The inverse-variance weighted average has the least variance among all weighted averages, which can be calculated as
$Var(\hat{y}) = \frac{1}{\sum_i 1/\sigma_i^2} .$
This variance can be used to parametrize a confidence interval.

If the variances of the measurements are all equal, then the inverse-variance weighted average becomes the simple average.

Inverse-variance weighting is typically used in statistical meta-analysis or sensor fusion to combine the results from independent measurements.

==Context==
Suppose an experimenter wishes to measure the value of a quantity, say the acceleration due to gravity of Earth, whose true value happens to be $\mu$. A careful experimenter makes multiple measurements, which we denote with $n$ random variables $X_1, X_2 , ... , X_n$. If they are all noisy but unbiased, i.e., the measuring device does not systematically overestimate or underestimate the true value and the errors are scattered symmetrically, then the expectation value $E[X_i] = \mu$ $\forall i$. The scatter in the measurement is then characterised by the variance of the random variables $Var(X_i) := \sigma_i^2$, and if the measurements are performed under identical scenarios, then all the $\sigma_i$ are the same, which we shall refer to by $\sigma$. Given the $n$ measurements, a typical estimator for $\mu$, denoted as $\hat{\mu}$, is given by the simple average $\overline{X} = \frac{1}{n} \sum_i X_i$. Note that this empirical average is also a random variable, whose expectation value $E[\overline{X}]$ is $\mu$ but also has a scatter.
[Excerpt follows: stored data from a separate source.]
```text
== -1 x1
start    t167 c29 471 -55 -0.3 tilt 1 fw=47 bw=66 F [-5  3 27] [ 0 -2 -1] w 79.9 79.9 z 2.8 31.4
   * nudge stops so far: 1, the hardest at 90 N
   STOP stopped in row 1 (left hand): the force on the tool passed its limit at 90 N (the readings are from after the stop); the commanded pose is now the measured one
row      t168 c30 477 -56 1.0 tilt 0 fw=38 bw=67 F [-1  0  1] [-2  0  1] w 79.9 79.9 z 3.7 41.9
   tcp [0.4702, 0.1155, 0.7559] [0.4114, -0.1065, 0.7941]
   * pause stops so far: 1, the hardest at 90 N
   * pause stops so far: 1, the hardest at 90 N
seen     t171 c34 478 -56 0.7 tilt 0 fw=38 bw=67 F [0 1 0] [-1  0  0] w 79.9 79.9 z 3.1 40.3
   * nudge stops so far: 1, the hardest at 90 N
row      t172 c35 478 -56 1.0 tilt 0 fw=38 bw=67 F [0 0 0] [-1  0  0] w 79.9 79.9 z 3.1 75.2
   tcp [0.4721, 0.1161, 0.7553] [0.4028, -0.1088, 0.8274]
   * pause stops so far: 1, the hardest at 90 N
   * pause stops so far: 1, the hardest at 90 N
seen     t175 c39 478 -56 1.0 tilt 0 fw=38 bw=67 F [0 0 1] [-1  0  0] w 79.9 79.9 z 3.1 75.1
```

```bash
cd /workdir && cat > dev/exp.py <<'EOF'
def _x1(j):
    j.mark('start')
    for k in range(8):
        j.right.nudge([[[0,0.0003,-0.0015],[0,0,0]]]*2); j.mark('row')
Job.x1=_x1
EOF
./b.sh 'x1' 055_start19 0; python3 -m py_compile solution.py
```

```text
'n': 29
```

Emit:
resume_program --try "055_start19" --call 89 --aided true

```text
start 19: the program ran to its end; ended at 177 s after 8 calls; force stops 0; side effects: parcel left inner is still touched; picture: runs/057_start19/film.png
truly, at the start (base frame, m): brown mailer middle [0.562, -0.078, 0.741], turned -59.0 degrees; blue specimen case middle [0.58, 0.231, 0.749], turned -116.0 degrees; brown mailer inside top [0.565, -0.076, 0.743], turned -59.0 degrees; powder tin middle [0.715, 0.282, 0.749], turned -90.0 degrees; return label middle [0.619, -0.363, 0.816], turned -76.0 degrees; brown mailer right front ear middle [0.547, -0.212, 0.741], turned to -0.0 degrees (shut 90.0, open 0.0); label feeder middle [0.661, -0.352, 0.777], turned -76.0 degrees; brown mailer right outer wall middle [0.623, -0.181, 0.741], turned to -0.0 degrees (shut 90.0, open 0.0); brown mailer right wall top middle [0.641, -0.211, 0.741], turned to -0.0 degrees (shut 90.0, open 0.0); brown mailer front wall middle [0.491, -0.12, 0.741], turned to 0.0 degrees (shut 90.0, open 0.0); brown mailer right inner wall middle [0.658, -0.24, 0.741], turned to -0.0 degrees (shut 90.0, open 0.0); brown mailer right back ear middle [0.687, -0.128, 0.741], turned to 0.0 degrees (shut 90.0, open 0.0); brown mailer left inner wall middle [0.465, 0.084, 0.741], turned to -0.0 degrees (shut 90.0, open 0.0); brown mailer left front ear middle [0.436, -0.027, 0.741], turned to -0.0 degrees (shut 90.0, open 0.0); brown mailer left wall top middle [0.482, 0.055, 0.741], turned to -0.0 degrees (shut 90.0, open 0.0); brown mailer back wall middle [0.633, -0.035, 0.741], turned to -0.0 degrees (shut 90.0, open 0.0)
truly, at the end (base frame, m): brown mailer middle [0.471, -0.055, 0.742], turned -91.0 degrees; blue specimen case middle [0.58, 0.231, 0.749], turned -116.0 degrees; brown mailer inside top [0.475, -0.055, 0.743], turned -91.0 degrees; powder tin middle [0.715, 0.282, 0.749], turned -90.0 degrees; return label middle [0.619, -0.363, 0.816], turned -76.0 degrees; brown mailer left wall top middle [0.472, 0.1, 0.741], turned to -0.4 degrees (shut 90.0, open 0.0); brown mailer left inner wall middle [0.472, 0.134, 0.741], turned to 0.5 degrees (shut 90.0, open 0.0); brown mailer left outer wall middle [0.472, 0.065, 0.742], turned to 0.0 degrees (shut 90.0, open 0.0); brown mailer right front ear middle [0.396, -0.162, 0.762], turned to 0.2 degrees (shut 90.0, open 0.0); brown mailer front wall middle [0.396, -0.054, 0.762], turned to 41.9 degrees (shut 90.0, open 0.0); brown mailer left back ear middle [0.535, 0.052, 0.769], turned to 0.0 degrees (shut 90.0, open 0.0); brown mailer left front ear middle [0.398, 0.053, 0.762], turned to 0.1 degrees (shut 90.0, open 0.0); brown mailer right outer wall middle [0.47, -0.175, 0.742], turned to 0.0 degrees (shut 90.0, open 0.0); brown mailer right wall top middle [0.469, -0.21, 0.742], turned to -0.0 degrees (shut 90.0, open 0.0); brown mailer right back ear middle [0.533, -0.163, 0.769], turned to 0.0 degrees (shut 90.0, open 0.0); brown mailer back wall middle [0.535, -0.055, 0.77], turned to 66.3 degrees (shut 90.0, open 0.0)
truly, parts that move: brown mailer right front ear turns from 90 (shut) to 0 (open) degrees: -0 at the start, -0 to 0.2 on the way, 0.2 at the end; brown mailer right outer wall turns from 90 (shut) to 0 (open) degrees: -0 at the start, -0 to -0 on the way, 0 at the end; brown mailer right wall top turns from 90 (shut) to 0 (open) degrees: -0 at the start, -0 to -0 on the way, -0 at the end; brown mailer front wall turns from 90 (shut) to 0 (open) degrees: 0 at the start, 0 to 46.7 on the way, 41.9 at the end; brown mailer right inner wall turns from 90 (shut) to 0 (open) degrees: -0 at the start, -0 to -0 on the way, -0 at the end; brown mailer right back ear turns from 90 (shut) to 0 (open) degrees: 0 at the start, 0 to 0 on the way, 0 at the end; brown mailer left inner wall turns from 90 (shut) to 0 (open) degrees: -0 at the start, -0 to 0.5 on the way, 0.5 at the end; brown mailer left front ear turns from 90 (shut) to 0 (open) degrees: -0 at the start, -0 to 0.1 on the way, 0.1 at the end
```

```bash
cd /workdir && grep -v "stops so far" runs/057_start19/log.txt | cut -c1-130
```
If the individual measurements are uncorrelated, the square of the error in the estimate is given by
$Var(\overline{X}) = \frac{1}{n^2}\sum_i \sigma_i^2 = \left(\frac{\sigma}{\sqrt{n}}\right)^2$. Hence, if all the $\sigma_i$ are equal, then the error in the estimate decreases with increase in $n$ as $1/\sqrt{n}$, thus making more observations preferred.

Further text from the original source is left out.